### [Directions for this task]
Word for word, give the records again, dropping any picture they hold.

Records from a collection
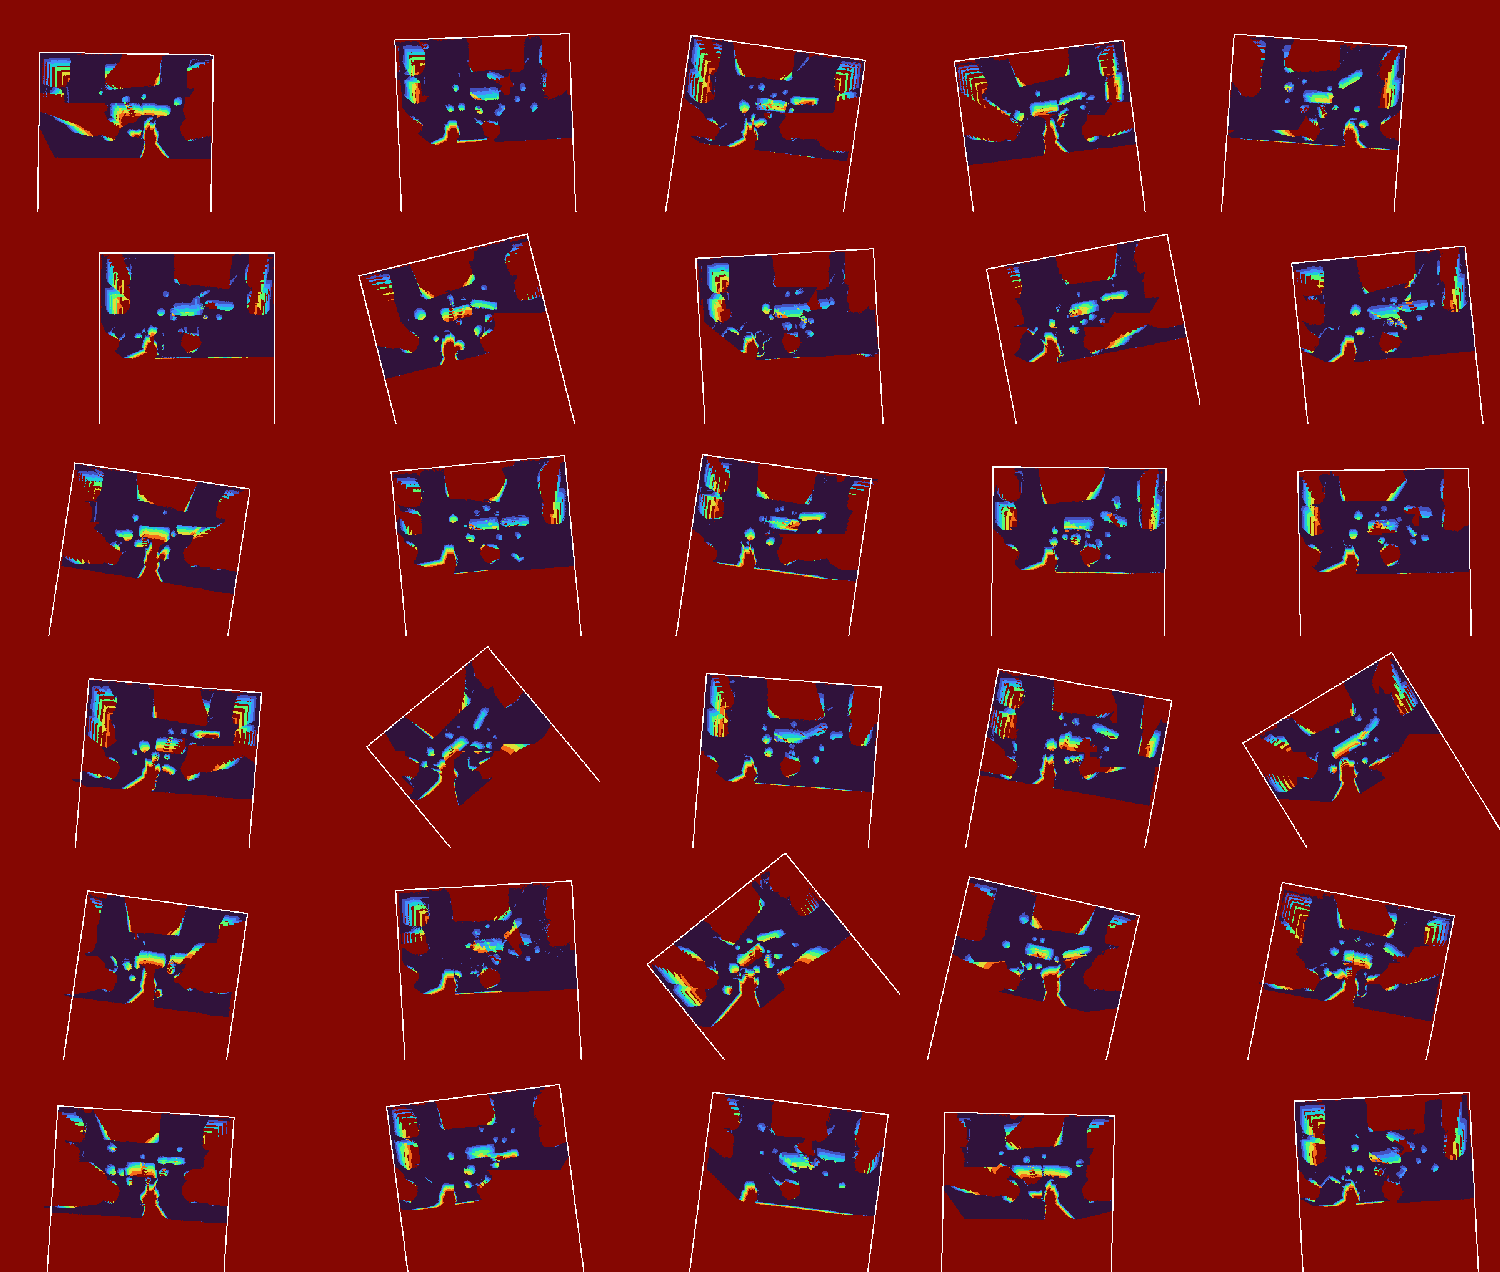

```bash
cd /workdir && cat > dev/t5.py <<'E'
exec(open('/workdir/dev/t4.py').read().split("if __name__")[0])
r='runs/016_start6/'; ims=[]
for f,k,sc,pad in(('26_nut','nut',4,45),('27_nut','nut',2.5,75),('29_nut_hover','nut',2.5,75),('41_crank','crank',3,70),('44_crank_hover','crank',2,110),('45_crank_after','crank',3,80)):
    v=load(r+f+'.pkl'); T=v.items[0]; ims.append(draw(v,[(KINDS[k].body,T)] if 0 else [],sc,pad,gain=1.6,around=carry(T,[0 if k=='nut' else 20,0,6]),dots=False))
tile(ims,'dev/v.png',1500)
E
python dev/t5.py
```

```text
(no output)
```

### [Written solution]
```bash
cd /workdir && cat > dev/t5.py <<'E'
exec(open('/workdir/dev/t4.py').read().split("if __name__")[0])
r='runs/016_start6/'; ims=[]
for f,k,sc,pad in(('26_nut','nut',4,45),('27_nut','nut',2.5,75),('29_nut_hover','nut',2.5,75),('41_crank','crank',3,70),('44_crank_hover','crank',2,110),('45_crank_after','crank',3,80)):
    v=load(r+f+'.pkl'); T=v.items[0]; ims.append(draw(v,[(KINDS[k].body,T)] if 0 else [],sc,pad,gain=1.6,around=carry(T,[0 if k=='nut' else 20,0,6]),dots=False))
tile(ims,'dev/v.png',1500)
E
python dev/t5.py
```

```text
(no output)
```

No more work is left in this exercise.